The word cow came via Anglo-Saxon cū (plural cȳ), from Common Indo-European gʷōus (genitive gʷowés) 'a bovine animal', cf. gâv, go-, buwch. The plural cȳ became ki or kie in Middle English, and an additional plural ending was often added, giving kine, kien, but also kies, kuin and others. This is the origin of the now archaic English plural, kine. The Scots language singular is coo or cou, and the plural is kye.

In older English sources such as the King James Version of the Bible, cattle refers to livestock, as opposed to deer which refers to wildlife. Wild cattle may refer to feral cattle or to undomesticated species of the genus Bos. When used without a qualifier, the modern meaning of cattle is usually restricted to domesticated bovines.

Cow is in general use as a singular for the collective cattle. The word cow is easy to use when a singular is needed and the sex is unknown or irrelevant—when "there is a cow in the road", for example. Further, any herd of fully mature cattle in or near a pasture is statistically likely to consist mostly of cows, so the term is probably accurate even in the restrictive sense. Other than the few bulls needed for breeding, the vast majority of male cattle are castrated as calves and are used as oxen or slaughtered for meat before the age of three years. Thus, in a pastured herd, any calves or herd bulls usually are clearly distinguishable from the cows due to distinctively different sizes and clear anatomical differences. Merriam-Webster and Oxford Living Dictionaries recognize the sex-nonspecific use of cow as an alternate definition, whereas Collins and the OED do not.

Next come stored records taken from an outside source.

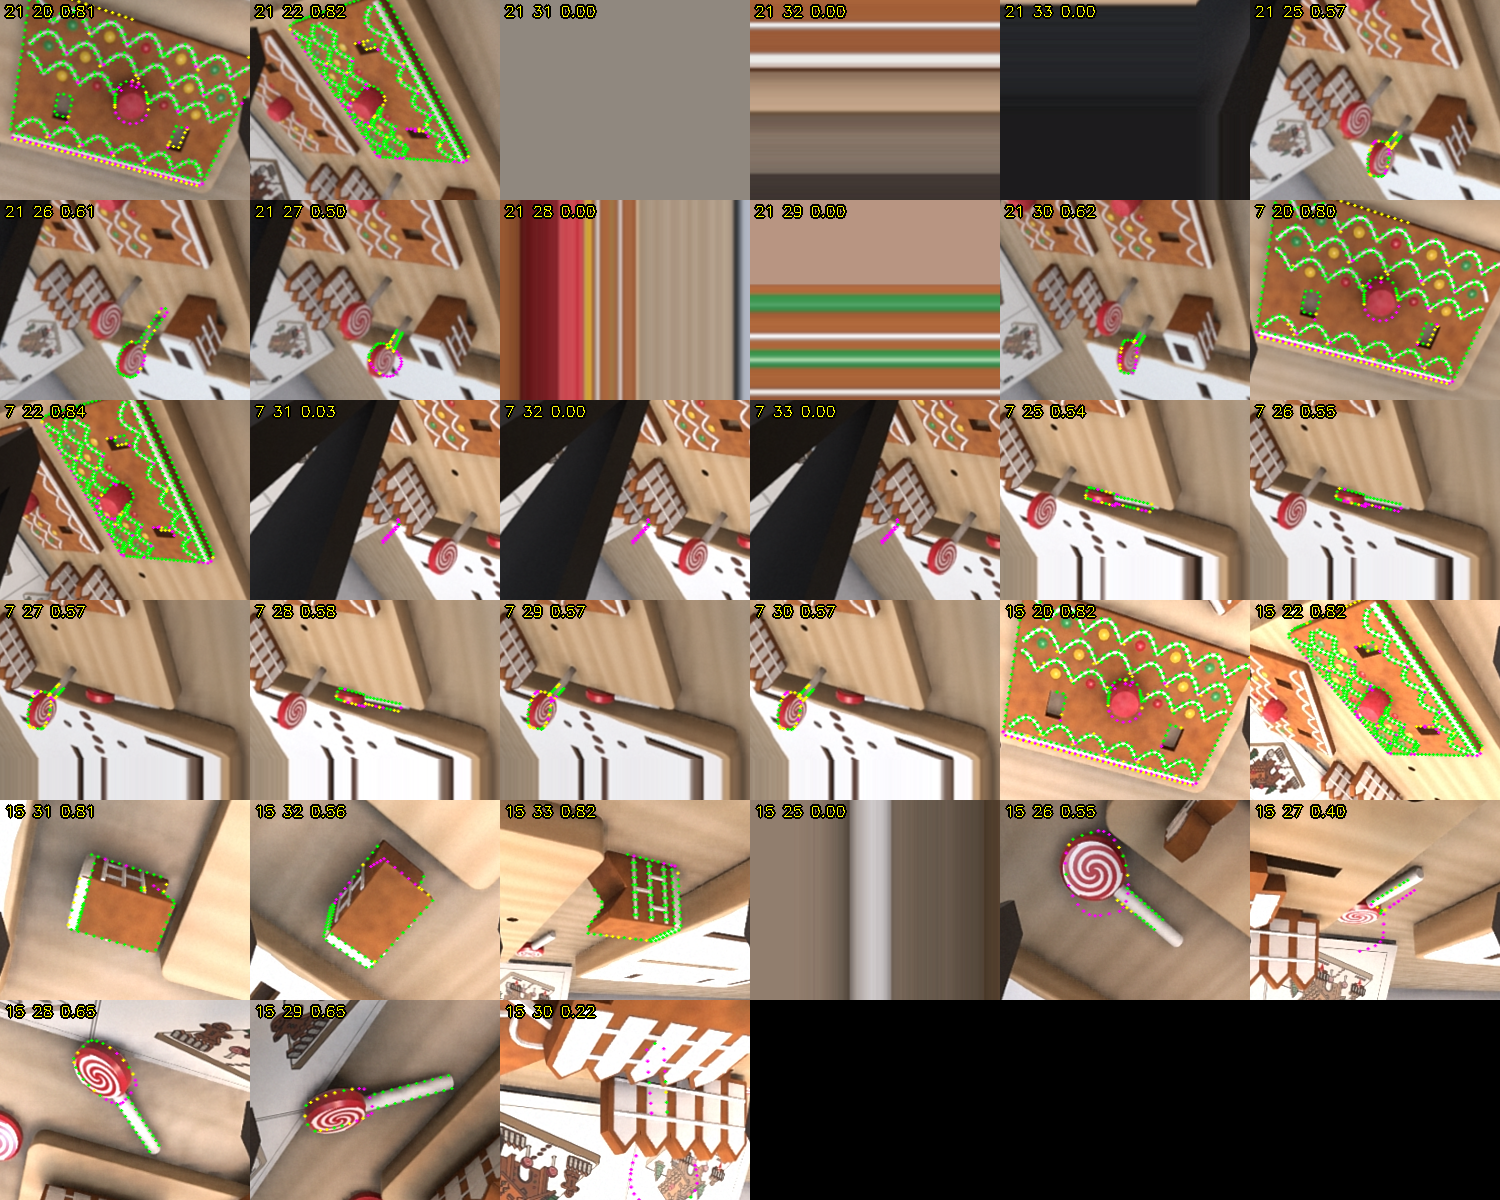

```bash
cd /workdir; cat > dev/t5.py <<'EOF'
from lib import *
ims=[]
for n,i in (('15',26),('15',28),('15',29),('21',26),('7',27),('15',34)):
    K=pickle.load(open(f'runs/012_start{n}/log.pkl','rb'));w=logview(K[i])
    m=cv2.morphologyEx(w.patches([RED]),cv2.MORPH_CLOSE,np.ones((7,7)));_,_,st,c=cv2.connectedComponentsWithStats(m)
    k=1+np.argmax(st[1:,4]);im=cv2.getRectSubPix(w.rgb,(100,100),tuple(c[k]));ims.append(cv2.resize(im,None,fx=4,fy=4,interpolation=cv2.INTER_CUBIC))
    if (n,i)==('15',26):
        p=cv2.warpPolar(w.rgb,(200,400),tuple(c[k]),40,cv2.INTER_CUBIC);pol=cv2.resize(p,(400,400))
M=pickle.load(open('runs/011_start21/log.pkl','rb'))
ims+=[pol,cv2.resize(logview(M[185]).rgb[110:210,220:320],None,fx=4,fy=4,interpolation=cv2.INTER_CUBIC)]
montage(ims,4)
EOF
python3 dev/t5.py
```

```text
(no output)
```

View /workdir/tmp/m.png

Colloquially, more general nonspecific terms may denote cattle when a singular form is needed. Head of cattle is usually used only after a numeral. Australian, New Zealand and British farmers use the term beast or cattle beast. Bovine is also used in Britain. The term critter is common in the western United States and Canada, particularly when referring to young cattle. In some areas of the American South (particularly the Appalachian region), where both dairy and beef cattle are present, an individual animal was once called a "beef critter", though that term is becoming archaic.

== Other terminology ==

Cattle raised for human consumption are called beef cattle. Within the beef cattle industry in parts of the United States, the term beef (plural beeves) is still used in its archaic sense to refer to an animal of either sex. Cows of certain breeds that are kept for the milk they give are called dairy cows or milking cows (formerly milch cows). Most young male offspring of dairy cows are sold for veal, and may be referred to as veal calves.

The term dogies is used to describe orphaned calves in the context of ranch work in the American West, as in "Keep them dogies moving". In some places, a cow kept to provide milk for one family is called a "house cow". Other obsolete terms for cattle include "neat" (this use survives in "neatsfoot oil", extracted from the feet and legs of cattle), and "beefing" (young animal fit for slaughter).

An onomatopoeic term for one of the most common sounds made by cattle is moo (also called lowing). There are a number of other sounds made by cattle, including calves bawling, and bulls bellowing. Bawling is most common for cows after weaning of a calf. The bullroarer makes a sound similar to a bull's territorial call.